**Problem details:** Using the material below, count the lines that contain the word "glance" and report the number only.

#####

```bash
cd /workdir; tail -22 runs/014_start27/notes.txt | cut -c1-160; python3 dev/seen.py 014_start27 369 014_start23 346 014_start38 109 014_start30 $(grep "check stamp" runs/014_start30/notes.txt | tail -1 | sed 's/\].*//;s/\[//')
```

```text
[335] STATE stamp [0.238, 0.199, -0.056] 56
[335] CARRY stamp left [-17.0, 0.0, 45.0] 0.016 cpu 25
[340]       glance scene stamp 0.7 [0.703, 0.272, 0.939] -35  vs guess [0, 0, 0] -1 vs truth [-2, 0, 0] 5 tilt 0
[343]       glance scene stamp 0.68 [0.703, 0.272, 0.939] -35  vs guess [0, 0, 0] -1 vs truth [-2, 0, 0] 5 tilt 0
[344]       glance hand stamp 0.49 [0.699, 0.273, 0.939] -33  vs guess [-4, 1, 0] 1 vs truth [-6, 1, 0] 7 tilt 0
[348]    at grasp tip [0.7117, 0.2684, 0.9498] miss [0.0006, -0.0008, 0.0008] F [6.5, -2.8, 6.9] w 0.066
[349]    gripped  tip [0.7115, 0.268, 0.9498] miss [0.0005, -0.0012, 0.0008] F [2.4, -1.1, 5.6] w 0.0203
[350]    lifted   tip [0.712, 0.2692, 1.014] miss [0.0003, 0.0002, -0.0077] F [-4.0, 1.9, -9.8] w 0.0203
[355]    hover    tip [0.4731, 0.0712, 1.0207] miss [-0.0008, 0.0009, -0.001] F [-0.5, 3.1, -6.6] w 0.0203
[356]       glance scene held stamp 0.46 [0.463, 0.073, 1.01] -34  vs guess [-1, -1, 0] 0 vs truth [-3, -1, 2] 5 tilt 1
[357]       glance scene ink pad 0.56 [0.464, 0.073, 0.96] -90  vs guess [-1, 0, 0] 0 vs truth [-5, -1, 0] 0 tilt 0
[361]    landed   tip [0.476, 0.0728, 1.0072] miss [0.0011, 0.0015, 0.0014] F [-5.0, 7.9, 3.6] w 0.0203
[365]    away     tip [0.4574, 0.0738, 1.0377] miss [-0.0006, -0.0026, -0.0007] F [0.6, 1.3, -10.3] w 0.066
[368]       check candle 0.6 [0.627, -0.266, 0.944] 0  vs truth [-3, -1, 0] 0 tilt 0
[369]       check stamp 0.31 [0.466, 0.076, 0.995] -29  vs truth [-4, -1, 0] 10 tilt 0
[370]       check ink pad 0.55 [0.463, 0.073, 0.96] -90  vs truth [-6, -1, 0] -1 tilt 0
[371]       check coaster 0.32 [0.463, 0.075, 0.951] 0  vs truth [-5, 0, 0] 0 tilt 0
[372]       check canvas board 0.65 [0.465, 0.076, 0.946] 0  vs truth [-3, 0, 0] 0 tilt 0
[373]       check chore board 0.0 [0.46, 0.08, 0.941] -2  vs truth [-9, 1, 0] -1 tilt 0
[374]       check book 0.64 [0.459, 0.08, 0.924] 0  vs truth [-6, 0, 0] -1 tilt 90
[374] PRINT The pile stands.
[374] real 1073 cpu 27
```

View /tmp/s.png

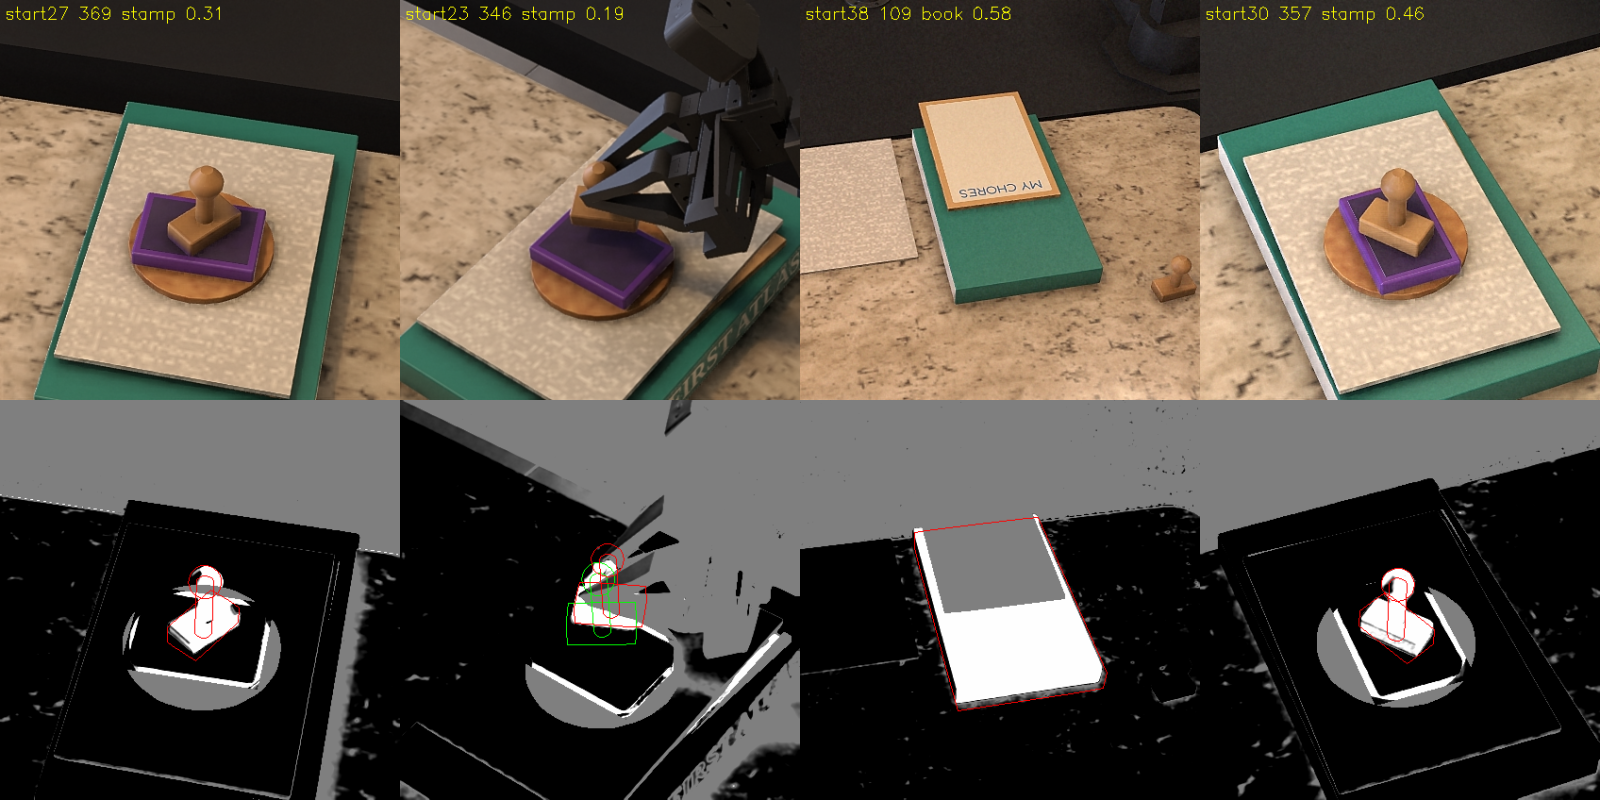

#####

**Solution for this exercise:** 5